Choosing Eyepieces - Part 1
The following refers to Alan Dyer's feature on eyepieces that appeared in the June, 1993, issue of Astronomy Magazine. Rick Blakley was asked for comments on the Dyer article with greater depth for the more serious amateur astronomers. It resulted in this article, published in a past issue of SACNEWS, and it comes to us courtesy of Lenny Abbey of the Atlanta Astronomy Club. Rick Blakley is a mathematics and optical specialist, and contributing editor to ATM Journal. The entire article is quite lengthy, so we'll publish it in two parts, with the final part in a future issue of NightTimes.
Paul Dickson has asked me to look at Mr. Dyer's article and offer comment so as to better advise the committed amateur. While part of this review will cover myths and misconceptions, I am not intending to make a criticism of Mr. Dyer's text, and I must say in his defense that he has not claimed to be an expert on the subject. His knowledge comes from his active participation as an amateur with amateurs, and I thank Mr. Dyer for his efforts.
Paragraphs from Mr. Dyer's article will be shown in boxes. My comments will follow each of his paragraphs. Let us begin.
Happiness is a sparkling new eyepiece. Or better yet, a matching set of them. Eyepieces are the most important accessories you'll ever buy for your telescope. Although it is the main lens or mirror of your telescope which forms the image, it is the eyepiece which magnifies the image. A good eyepiece does so without adding to or subtracting from the image. With a set of fine eyepieces you'll be able to resolve all the celestial wonders your telescope is capable of revealing.
Actually, both the objective (the "main" lens or mirror) and the eyepiece magnify. Magnification for any optical focusing element is a function of the distance of the object from the element and the element's focal length. The objective of a telescope, the eyepiece, and the eye, all are optical focusing elements. Of course, only the eye has a detector array, the retina, which presents the brain with the image information that the brain requires to build a model of the space observed. The size of the image produced by the telescope objective is larger then that made by the eye's lens.
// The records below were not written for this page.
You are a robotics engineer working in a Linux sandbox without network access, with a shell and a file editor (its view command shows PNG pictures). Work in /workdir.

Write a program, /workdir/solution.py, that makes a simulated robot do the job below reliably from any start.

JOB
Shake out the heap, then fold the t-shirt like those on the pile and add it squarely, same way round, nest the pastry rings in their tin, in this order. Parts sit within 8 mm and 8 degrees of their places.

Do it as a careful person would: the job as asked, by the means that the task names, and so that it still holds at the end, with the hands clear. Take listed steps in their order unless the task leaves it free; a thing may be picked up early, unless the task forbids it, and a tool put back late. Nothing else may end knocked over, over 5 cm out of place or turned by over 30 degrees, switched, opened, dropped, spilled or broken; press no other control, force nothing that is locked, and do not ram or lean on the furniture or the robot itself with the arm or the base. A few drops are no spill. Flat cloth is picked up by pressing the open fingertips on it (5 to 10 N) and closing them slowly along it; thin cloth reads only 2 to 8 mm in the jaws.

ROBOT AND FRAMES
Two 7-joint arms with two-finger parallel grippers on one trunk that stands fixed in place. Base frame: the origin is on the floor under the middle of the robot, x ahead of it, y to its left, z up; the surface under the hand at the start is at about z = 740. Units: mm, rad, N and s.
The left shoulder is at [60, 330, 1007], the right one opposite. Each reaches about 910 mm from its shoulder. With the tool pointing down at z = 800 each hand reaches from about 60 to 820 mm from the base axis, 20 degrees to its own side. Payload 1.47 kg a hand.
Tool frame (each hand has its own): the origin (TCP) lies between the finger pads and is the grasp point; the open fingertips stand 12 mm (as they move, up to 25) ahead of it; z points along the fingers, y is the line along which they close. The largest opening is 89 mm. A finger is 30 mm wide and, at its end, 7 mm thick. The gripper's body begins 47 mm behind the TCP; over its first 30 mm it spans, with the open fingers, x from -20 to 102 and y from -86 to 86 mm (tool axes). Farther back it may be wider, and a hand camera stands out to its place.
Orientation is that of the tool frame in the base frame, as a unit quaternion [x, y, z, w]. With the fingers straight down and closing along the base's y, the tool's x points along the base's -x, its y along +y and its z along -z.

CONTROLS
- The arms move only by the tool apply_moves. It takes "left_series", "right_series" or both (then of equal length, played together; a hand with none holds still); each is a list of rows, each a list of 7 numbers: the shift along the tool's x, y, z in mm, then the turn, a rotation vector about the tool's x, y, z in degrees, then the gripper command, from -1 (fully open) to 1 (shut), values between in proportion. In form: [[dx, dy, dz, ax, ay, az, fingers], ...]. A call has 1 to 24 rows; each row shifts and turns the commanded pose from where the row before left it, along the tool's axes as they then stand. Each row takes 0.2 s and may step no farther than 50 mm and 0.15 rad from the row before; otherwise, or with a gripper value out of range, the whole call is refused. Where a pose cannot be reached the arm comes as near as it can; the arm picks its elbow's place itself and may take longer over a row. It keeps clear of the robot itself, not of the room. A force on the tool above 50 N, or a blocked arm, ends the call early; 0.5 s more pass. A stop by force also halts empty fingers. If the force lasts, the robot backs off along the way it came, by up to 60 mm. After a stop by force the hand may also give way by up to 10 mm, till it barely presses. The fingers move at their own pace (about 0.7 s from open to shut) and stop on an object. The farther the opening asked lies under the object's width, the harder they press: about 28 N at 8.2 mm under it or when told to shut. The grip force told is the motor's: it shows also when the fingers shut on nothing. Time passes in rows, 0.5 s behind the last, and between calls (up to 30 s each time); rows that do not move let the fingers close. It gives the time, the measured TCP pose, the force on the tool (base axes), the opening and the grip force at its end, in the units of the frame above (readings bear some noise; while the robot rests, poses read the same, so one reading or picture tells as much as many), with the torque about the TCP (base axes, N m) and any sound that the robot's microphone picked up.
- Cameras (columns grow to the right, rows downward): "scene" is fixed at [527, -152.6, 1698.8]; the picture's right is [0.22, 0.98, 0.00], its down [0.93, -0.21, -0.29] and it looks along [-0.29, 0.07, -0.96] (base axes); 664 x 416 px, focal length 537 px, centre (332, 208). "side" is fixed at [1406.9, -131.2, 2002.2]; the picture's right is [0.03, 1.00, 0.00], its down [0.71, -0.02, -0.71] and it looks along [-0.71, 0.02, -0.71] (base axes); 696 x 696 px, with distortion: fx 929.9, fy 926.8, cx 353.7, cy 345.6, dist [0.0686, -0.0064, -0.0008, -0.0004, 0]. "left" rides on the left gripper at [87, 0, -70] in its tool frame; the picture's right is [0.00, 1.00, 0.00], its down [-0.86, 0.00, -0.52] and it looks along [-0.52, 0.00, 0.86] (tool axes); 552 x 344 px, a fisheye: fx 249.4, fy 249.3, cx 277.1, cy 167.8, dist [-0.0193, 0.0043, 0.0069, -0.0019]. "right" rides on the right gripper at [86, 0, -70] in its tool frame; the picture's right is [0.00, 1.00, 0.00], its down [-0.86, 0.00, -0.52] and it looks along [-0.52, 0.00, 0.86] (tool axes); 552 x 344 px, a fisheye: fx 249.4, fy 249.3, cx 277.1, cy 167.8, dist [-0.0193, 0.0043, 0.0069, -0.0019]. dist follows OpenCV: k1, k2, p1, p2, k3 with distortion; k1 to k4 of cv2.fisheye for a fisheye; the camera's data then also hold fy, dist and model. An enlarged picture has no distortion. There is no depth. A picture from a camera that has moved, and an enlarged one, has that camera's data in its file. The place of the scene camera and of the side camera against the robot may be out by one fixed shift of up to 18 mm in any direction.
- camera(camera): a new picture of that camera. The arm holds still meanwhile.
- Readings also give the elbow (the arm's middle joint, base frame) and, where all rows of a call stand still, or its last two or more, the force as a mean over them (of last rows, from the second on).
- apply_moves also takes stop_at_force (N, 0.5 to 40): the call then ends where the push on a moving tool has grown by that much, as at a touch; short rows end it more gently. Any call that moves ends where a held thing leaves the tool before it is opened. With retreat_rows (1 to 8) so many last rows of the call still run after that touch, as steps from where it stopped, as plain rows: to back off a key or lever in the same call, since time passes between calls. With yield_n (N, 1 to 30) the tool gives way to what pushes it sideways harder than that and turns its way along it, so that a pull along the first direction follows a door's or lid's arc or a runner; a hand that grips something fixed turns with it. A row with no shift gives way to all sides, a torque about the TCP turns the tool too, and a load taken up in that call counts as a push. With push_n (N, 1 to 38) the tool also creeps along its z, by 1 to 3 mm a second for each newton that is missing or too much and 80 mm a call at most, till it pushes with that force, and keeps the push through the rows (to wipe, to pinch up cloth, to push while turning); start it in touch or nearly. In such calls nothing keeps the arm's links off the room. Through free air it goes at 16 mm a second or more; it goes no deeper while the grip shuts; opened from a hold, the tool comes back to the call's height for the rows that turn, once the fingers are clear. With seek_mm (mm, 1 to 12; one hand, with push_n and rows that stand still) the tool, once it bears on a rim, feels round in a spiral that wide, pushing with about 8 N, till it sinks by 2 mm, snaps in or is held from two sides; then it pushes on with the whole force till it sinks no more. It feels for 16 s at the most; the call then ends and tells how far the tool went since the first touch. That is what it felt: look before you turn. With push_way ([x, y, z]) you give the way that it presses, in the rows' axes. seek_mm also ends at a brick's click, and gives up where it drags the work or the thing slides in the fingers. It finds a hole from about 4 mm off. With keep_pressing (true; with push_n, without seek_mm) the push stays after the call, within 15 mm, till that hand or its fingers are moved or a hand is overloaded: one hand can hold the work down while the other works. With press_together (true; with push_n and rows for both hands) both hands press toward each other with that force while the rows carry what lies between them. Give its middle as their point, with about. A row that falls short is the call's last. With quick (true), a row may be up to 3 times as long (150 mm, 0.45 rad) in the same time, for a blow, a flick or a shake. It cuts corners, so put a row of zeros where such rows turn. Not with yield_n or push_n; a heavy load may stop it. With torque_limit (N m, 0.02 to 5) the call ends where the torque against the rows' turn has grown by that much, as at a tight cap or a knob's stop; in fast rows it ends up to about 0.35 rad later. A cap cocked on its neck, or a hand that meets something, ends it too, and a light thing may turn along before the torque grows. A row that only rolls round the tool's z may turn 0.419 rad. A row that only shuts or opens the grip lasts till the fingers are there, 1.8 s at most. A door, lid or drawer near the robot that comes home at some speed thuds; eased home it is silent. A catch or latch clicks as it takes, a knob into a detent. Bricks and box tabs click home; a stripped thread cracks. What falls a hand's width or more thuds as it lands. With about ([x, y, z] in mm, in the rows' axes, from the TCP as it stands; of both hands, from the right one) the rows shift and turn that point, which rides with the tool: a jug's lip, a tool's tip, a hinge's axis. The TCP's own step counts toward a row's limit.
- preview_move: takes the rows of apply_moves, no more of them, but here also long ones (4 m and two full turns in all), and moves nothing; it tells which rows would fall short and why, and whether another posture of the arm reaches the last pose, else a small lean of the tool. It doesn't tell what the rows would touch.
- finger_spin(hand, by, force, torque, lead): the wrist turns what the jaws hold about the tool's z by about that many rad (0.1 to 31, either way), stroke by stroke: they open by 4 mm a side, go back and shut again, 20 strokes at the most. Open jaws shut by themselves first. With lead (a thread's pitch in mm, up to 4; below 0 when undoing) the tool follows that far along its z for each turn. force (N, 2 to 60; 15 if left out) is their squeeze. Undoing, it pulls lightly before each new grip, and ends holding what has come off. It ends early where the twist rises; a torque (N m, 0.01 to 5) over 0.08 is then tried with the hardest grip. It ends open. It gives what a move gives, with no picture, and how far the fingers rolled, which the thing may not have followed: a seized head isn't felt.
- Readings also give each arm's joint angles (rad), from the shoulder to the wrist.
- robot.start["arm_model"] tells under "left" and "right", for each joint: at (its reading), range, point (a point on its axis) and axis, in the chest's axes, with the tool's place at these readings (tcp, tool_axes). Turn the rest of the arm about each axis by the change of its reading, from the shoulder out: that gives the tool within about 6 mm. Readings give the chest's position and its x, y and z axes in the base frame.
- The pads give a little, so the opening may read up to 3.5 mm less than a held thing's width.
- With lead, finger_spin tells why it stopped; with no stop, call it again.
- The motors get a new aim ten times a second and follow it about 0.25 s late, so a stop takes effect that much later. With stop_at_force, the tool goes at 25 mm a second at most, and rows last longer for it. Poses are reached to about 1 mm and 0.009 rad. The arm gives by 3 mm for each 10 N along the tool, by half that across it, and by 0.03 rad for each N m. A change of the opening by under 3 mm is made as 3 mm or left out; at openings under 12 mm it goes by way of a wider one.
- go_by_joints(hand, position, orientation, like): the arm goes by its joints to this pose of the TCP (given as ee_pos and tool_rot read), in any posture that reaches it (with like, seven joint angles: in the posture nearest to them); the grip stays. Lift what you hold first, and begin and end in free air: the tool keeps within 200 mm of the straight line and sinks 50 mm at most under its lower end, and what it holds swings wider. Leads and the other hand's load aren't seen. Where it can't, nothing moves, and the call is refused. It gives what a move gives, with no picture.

But the eye can accommodate only relatively narrow object angles (thus, the average person of thirty years +/- can read comfortably at a minimum distance of about ten inches), and one sees only a blur when looking directly at the magnified image provided by the telescope objective. (Some of the early, incredibly long, simple refractors of the time of Christian Huygens produced magnified images that could be clearly viewed without eyepieces!) The most critical effect the eyepiece accomplishes for the observer is to alter the highly angular cone of rays produced by the objective to become a series of nearly parallel rays that the eye can comfortably receive. This cannot be done without modifying the image, but the best eyepieces do the least harm.
To get the most out of your telescope you should have three or four different eyepieces because on an astronomical telescope you switch magnification by switching eyepieces. You need to change magnification because celestial targets come in various sizes and brightnesses. A big object such as a sprawling cluster of stars is best framed with a low-power (25X to 50X) eyepiece. Inspecting details on a planet's tiny disk calls for a high-power (150X to 200X) eyepiece. Hunting galaxies or planetary nebulae might be best with a medium-power (80X to 120X) eyepiece.
"Many observers who have had long experience of planetary work...have been of the opinion that, with amateur instruments generally, from 200X to 400X is the best planetary magnification range, more or less irrespective of aperture"- J. B. Sidgwick, on page 102 of his OBSERVATIONAL ASTRONOMY FOR AMATEURS. Also, on page 100, "...for regular planetary work in this country [Britain] less than 5 inches provides insufficient resolving power." I concur with this statement, which fairly describes my own experience.
A figure of 375X sounds terrific. It's not. Although your import telescope may boast three or four eyepieces, the 6-mm and 4-mm models produce so much magnification that images through them look faint and fuzzy. Under the best conditions (using good optics in a steady atmosphere), the highest power you can usually employ on any telescope is about 50X to 60X per inch of aperture. For a 60-mm (2.4-inch) telescope this works out to a maximum power of 120X to 150X. On typical 60-mm aperture refractors with focal lengths of 700-mm to 900-mm, a 4-mm eyepiece gives an excessive power of 175X to 225X. A 6-mm eyepiece produces 120X to 150X, right at the upper limit. Under most conditions, you'll find these eyepieces of little use.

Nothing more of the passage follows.